Scientists study broad adaptations of Antarctic fish to freezing waters
Posted July 5, 2013
The aquarium tanks in McMurdo Station’s research laboratory, the Albert P. Crary Science and Engineering Center , contained a species of Antarctic fish during the 2012-13 austral summer that has been a rare sight in recent years — Dissostichus mawsoni.
The Antarctic toothfish, one of the largest of the 120-plus species that make up the group of fish known collectively as notothenioids , has been a favored specimen for study for nearly a half-century. Like many of the notothenioids that inhabit the Southern Ocean around Antarctica, mawsoni have special adaptations that allow them to survive in the frigid waters.
Perhaps the most well-known and intensely studied trait is the ability of these fish to produce a sort of antifreeze protein that binds to ice crystals in the body to prevent them from growing. Otherwise, the fish would quickly freeze and die in seawater as cold as minus 1.8 degrees Celsius.
Photo Courtesy: Paul Cziko
Scientists Paul Cziko, left, and Konrad Meister weigh an Antarctic toothfish in the field.
The sheer size of Antarctic toothfish, which can tip the scale at nearly 150 kilograms, makes it an ideal candidate for researchers who need tissue and blood samples for various analyses, some studies delving deep into the organism’s cell biology, as they attempt to learn more about how mawsoni and its cousins function in the world's coldest waters.

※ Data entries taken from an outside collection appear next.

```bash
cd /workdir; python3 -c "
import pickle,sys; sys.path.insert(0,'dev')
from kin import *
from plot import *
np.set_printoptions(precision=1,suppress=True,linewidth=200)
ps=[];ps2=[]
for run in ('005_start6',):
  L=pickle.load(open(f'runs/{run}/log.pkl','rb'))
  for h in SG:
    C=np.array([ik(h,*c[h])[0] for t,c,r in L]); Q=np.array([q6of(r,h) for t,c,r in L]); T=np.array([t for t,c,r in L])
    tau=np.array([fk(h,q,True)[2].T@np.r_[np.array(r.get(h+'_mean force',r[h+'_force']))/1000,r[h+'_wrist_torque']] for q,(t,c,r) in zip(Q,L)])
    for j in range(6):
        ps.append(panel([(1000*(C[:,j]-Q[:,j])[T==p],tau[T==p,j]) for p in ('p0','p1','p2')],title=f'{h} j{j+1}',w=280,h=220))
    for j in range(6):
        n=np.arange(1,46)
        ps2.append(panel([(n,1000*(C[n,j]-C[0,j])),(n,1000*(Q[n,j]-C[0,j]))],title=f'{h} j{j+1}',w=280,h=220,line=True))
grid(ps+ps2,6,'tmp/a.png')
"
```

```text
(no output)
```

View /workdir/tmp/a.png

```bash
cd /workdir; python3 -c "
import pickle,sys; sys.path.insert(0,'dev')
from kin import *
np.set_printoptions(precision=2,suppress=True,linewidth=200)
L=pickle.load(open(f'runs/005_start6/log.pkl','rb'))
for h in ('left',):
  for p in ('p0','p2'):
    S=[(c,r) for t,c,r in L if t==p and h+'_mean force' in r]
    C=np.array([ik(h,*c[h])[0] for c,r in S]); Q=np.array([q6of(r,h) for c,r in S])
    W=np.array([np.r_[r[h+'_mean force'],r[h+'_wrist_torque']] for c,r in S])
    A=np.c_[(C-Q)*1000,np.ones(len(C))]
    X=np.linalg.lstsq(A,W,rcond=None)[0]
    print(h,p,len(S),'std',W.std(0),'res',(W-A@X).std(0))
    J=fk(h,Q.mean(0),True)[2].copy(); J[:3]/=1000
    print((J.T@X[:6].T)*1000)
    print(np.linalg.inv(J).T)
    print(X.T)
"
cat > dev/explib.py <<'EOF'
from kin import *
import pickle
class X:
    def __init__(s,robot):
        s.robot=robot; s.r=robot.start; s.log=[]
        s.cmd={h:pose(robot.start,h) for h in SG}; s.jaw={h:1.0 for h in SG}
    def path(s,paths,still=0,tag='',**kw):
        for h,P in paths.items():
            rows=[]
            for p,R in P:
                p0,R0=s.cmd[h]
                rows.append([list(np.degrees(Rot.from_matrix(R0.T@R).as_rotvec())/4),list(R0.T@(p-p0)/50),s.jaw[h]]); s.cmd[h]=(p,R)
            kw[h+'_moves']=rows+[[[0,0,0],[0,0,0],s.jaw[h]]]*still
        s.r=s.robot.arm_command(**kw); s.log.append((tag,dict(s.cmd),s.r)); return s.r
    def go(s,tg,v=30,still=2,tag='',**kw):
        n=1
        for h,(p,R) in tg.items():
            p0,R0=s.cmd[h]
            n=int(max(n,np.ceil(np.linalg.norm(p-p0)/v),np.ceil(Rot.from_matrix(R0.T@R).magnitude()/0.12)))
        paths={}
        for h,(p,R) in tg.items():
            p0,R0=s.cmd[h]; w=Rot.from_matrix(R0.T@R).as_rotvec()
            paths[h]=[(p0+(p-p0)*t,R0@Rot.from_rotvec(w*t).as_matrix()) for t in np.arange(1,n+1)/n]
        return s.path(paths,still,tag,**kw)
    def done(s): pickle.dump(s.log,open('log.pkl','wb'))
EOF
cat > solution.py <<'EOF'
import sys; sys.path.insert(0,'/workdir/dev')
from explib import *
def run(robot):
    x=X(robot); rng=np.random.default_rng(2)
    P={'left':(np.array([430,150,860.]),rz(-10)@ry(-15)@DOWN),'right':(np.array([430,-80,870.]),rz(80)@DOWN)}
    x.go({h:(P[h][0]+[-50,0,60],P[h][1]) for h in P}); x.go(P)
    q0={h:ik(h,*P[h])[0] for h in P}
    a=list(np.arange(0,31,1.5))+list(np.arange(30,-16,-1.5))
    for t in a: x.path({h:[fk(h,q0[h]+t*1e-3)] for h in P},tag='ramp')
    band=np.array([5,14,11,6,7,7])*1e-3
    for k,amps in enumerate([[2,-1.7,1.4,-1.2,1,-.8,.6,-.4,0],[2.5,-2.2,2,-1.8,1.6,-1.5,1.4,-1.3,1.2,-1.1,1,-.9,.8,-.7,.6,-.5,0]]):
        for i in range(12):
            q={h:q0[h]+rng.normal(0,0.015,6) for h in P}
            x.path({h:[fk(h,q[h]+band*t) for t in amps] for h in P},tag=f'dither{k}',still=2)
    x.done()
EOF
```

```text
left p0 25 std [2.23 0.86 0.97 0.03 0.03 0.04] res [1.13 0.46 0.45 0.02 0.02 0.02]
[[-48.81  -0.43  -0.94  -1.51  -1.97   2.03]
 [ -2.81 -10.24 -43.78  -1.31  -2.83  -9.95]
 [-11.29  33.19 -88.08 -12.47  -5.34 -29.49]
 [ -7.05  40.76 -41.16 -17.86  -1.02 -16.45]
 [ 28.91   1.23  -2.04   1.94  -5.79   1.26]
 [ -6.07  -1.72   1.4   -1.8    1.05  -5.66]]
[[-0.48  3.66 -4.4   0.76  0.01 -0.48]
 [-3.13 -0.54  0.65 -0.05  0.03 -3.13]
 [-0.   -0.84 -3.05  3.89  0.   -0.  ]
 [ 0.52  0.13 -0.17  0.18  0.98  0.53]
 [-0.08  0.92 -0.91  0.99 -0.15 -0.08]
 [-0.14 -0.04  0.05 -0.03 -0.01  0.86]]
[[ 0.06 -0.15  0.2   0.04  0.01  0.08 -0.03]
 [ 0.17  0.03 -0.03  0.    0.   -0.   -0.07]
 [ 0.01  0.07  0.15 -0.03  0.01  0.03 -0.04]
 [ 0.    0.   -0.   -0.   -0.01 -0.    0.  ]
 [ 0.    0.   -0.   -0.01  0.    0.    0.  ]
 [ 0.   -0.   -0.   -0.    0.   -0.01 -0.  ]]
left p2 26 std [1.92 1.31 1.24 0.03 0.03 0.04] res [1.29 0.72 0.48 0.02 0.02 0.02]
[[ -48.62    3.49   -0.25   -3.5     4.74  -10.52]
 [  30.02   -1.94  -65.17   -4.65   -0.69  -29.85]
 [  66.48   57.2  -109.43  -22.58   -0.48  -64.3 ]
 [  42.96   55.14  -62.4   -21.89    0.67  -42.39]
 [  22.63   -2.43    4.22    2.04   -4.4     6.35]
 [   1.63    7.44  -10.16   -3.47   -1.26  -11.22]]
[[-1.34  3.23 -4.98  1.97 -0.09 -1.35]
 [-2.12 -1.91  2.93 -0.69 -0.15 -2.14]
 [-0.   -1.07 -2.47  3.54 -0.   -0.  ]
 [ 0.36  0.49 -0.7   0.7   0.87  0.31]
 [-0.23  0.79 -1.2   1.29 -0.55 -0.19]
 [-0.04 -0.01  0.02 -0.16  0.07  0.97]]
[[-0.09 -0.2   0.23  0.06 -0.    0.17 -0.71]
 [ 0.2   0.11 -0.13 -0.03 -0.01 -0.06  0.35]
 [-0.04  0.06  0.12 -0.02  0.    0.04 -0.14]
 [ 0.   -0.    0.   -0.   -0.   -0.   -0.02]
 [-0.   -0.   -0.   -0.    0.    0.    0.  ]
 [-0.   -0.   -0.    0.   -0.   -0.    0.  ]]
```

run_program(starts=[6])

“You can actually get fluids from tiny little ducts and canals from the mawsoni that you can’t get from the smaller fish,” explained Paul Cziko , a graduate student at the University of Oregon who led the field research out of McMurdo Station this past season.
“We use the mawsoni a lot because it gives you a lot of material,” noted Christina Cheng , a professor at the University of Illinois at Urbana-Champaign and principal investigator on a project to understand the genetic underpinnings that allow the mawsoni and its cold-loving cousins to exist in such an extreme environment.
“It’s a precarious kind of existence,” Cheng said.
The first insights into how notothenioids cope with cold conditions came back in the 1960s, largely through research by Art DeVries , also a professor at University of Illinois at Urbana-Champaign and a co-principal investigator on the current project with Cheng. Then a graduate student at Stanford University, DeVries discovered that antifreeze proteins circulated through the bodies of the fish.
Since then — and thanks to the genomic revolution that now allows scientists to reproduce the blueprint of an organism’s complete set of DNA — Cheng, DeVries and their team have produced a wealth of data about the evolutionary history of the antifreeze protein trait.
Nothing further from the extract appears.